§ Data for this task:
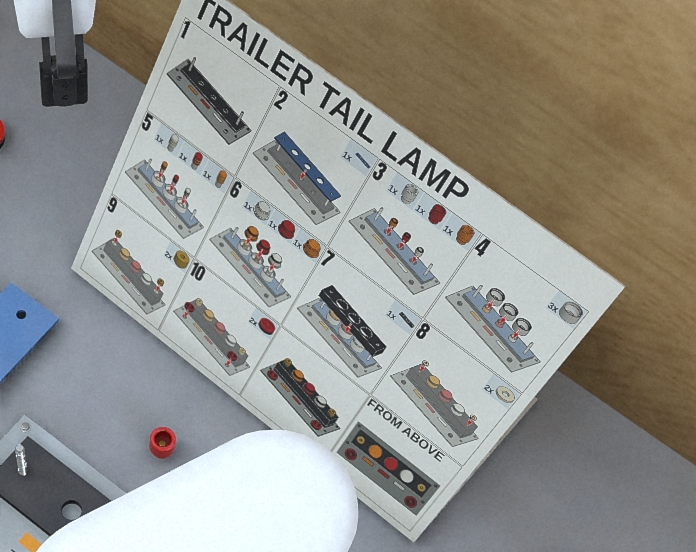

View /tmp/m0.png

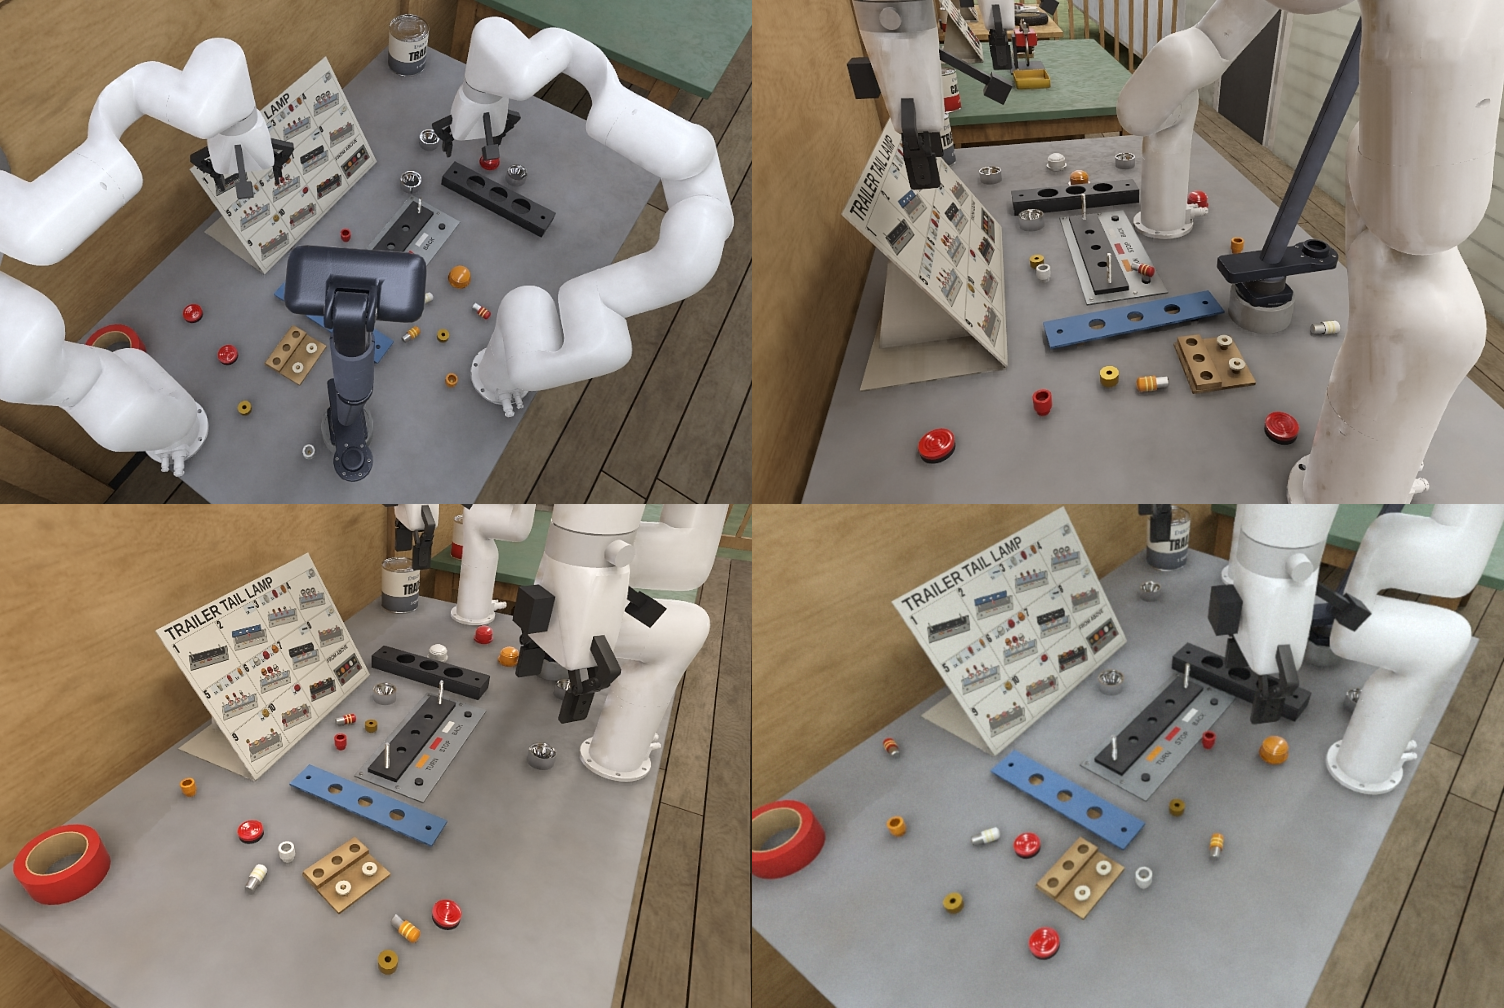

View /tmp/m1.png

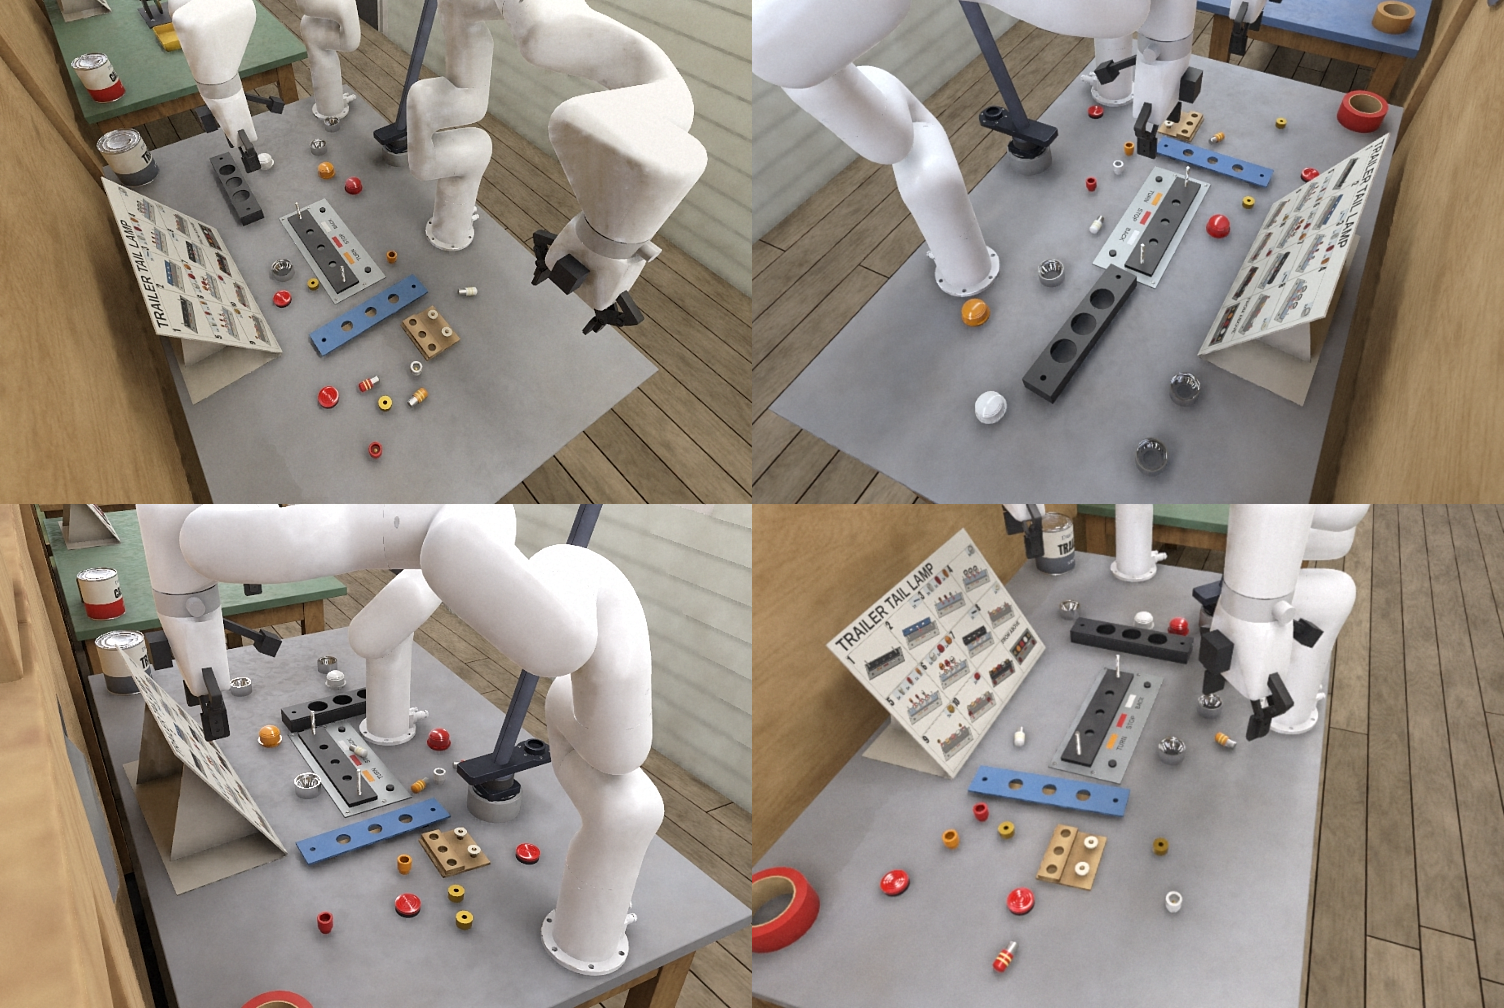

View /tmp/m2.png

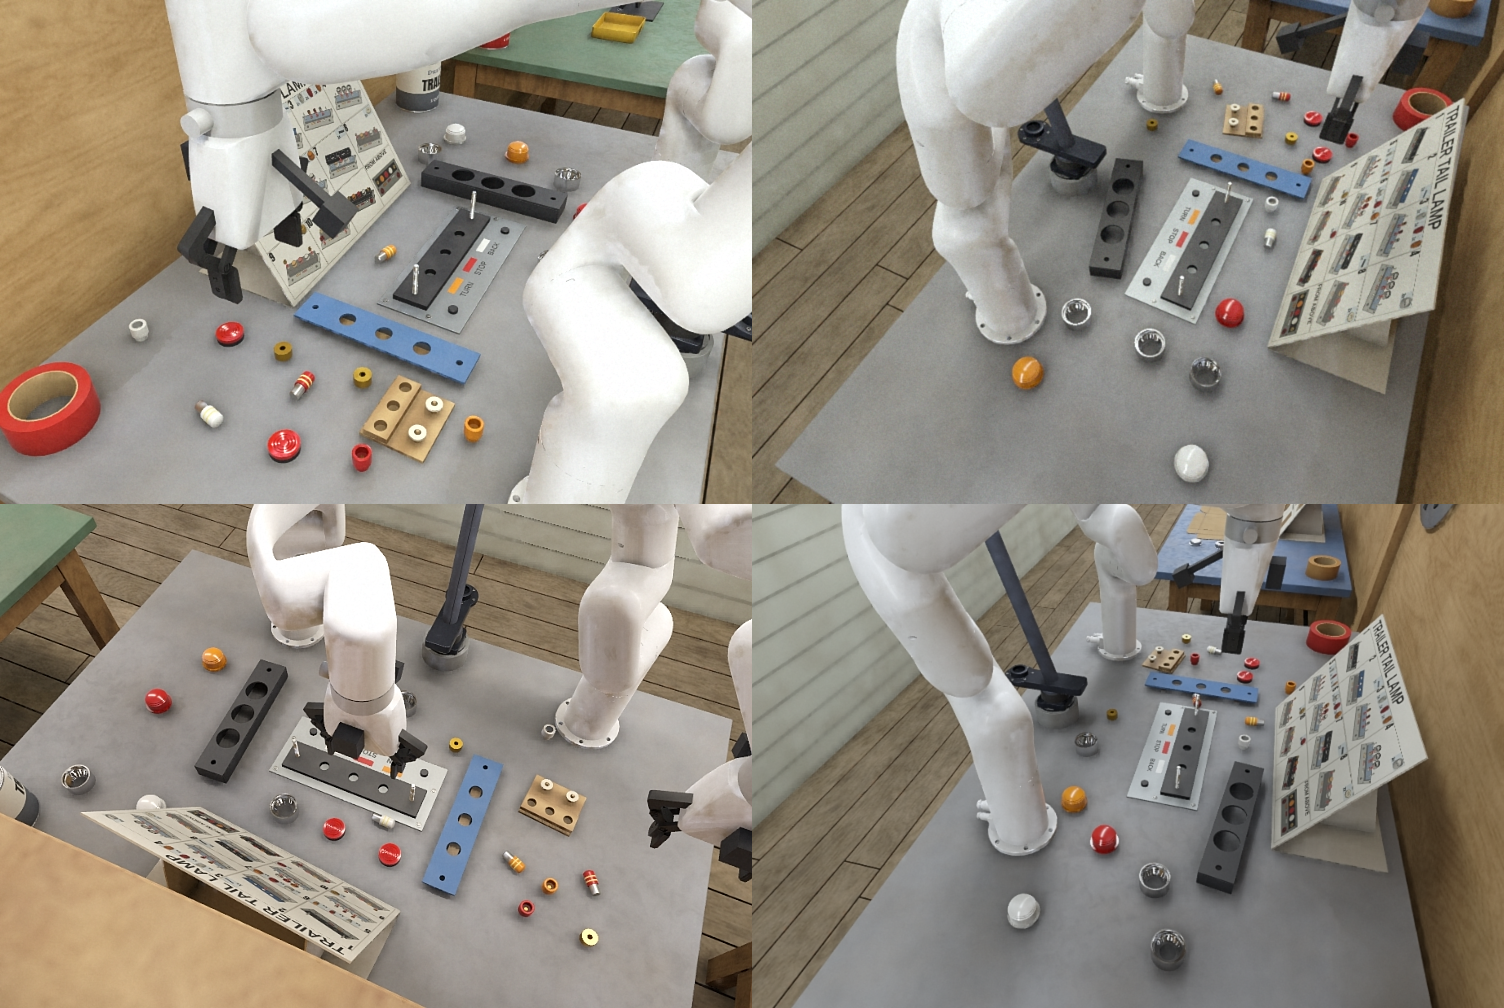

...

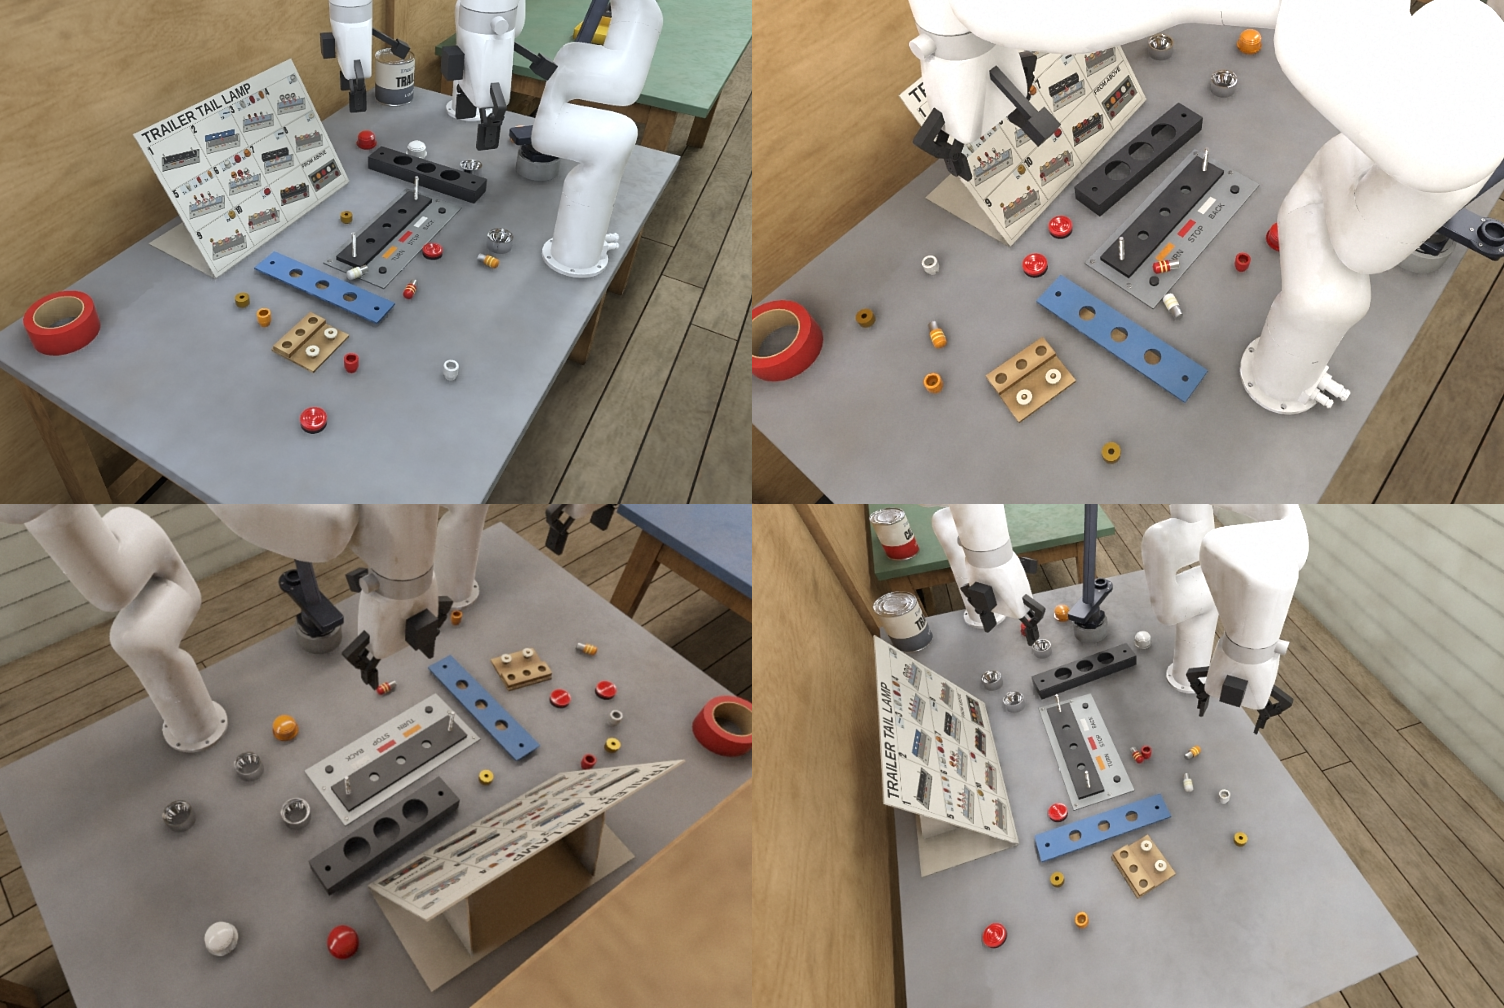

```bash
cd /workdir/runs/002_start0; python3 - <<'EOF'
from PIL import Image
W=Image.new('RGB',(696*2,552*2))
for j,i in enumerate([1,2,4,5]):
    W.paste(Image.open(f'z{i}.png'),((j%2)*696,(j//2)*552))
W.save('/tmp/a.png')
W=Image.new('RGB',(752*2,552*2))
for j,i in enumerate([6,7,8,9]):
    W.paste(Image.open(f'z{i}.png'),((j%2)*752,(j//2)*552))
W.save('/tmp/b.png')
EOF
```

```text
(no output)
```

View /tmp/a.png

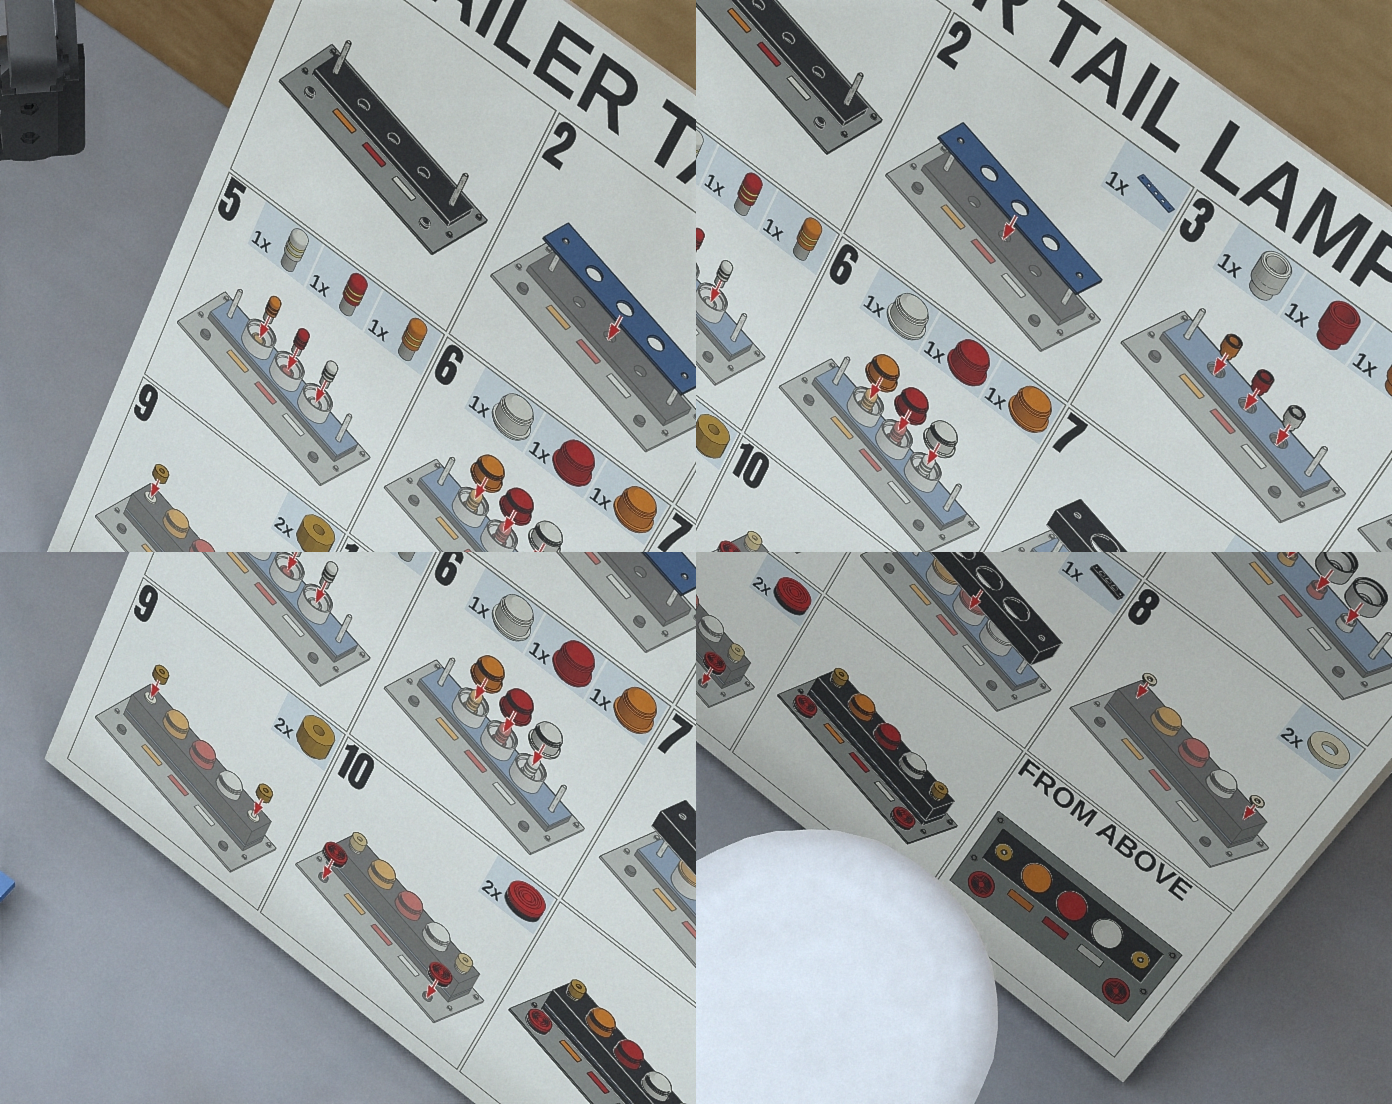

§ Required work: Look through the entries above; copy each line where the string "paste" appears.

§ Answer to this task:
    W.paste(Image.open(f'z{i}.png'),((j%2)*696,(j//2)*552))
    W.paste(Image.open(f'z{i}.png'),((j%2)*752,(j//2)*552))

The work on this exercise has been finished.